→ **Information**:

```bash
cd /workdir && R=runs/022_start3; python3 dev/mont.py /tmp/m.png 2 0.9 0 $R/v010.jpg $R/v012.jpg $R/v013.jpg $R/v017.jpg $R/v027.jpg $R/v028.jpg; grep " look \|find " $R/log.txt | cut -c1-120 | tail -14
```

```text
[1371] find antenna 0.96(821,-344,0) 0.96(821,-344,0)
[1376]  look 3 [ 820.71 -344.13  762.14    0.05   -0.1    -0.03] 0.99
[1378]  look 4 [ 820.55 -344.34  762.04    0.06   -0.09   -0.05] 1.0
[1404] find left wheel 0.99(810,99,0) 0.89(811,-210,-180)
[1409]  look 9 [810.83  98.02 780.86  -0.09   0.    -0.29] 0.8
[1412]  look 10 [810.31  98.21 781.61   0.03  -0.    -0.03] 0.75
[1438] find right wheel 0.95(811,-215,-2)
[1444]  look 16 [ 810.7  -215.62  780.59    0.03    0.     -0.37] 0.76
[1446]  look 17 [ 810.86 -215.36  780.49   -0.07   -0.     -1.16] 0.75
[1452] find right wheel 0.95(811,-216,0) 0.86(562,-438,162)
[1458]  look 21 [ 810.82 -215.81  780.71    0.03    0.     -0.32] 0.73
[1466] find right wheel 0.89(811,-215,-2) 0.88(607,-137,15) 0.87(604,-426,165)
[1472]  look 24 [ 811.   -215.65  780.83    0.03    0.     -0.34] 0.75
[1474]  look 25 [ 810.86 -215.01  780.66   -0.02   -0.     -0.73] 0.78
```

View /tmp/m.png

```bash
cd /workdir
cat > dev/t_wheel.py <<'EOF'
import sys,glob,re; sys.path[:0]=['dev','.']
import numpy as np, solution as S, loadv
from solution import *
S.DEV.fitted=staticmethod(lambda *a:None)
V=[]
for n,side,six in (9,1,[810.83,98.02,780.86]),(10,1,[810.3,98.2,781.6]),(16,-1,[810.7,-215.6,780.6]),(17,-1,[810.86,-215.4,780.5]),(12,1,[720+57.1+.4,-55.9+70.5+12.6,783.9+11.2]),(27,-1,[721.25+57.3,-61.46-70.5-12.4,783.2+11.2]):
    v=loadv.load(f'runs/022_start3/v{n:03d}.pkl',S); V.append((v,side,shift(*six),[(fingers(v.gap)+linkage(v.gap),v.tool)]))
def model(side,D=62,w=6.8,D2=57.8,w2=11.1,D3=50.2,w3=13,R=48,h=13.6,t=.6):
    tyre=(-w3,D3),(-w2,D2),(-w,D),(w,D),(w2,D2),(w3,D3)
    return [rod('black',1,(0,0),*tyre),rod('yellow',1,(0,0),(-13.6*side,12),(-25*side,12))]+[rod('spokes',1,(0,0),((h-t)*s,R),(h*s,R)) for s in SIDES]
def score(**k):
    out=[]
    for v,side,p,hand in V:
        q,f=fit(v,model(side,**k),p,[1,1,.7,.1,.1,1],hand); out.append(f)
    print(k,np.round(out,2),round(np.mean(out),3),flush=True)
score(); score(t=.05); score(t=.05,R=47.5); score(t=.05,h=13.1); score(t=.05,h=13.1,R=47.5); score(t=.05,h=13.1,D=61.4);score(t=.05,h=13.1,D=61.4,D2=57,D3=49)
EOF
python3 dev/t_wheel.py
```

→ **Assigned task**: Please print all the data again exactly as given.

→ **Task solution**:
```bash
cd /workdir && R=runs/022_start3; python3 dev/mont.py /tmp/m.png 2 0.9 0 $R/v010.jpg $R/v012.jpg $R/v013.jpg $R/v017.jpg $R/v027.jpg $R/v028.jpg; grep " look \|find " $R/log.txt | cut -c1-120 | tail -14
```

```text
[1371] find antenna 0.96(821,-344,0) 0.96(821,-344,0)
[1376]  look 3 [ 820.71 -344.13  762.14    0.05   -0.1    -0.03] 0.99
[1378]  look 4 [ 820.55 -344.34  762.04    0.06   -0.09   -0.05] 1.0
[1404] find left wheel 0.99(810,99,0) 0.89(811,-210,-180)
[1409]  look 9 [810.83  98.02 780.86  -0.09   0.    -0.29] 0.8
[1412]  look 10 [810.31  98.21 781.61   0.03  -0.    -0.03] 0.75
[1438] find right wheel 0.95(811,-215,-2)
[1444]  look 16 [ 810.7  -215.62  780.59    0.03    0.     -0.37] 0.76
[1446]  look 17 [ 810.86 -215.36  780.49   -0.07   -0.     -1.16] 0.75
[1452] find right wheel 0.95(811,-216,0) 0.86(562,-438,162)
[1458]  look 21 [ 810.82 -215.81  780.71    0.03    0.     -0.32] 0.73
[1466] find right wheel 0.89(811,-215,-2) 0.88(607,-137,15) 0.87(604,-426,165)
[1472]  look 24 [ 811.   -215.65  780.83    0.03    0.     -0.34] 0.75
[1474]  look 25 [ 810.86 -215.01  780.66   -0.02   -0.     -0.73] 0.78
```

View /tmp/m.png

```bash
cd /workdir
cat > dev/t_wheel.py <<'EOF'
import sys,glob,re; sys.path[:0]=['dev','.']
import numpy as np, solution as S, loadv
from solution import *
S.DEV.fitted=staticmethod(lambda *a:None)
V=[]
for n,side,six in (9,1,[810.83,98.02,780.86]),(10,1,[810.3,98.2,781.6]),(16,-1,[810.7,-215.6,780.6]),(17,-1,[810.86,-215.4,780.5]),(12,1,[720+57.1+.4,-55.9+70.5+12.6,783.9+11.2]),(27,-1,[721.25+57.3,-61.46-70.5-12.4,783.2+11.2]):
    v=loadv.load(f'runs/022_start3/v{n:03d}.pkl',S); V.append((v,side,shift(*six),[(fingers(v.gap)+linkage(v.gap),v.tool)]))
def model(side,D=62,w=6.8,D2=57.8,w2=11.1,D3=50.2,w3=13,R=48,h=13.6,t=.6):
    tyre=(-w3,D3),(-w2,D2),(-w,D),(w,D),(w2,D2),(w3,D3)
    return [rod('black',1,(0,0),*tyre),rod('yellow',1,(0,0),(-13.6*side,12),(-25*side,12))]+[rod('spokes',1,(0,0),((h-t)*s,R),(h*s,R)) for s in SIDES]
def score(**k):
    out=[]
    for v,side,p,hand in V:
        q,f=fit(v,model(side,**k),p,[1,1,.7,.1,.1,1],hand); out.append(f)
    print(k,np.round(out,2),round(np.mean(out),3),flush=True)
score(); score(t=.05); score(t=.05,R=47.5); score(t=.05,h=13.1); score(t=.05,h=13.1,R=47.5); score(t=.05,h=13.1,D=61.4);score(t=.05,h=13.1,D=61.4,D2=57,D3=49)
EOF
python3 dev/t_wheel.py
```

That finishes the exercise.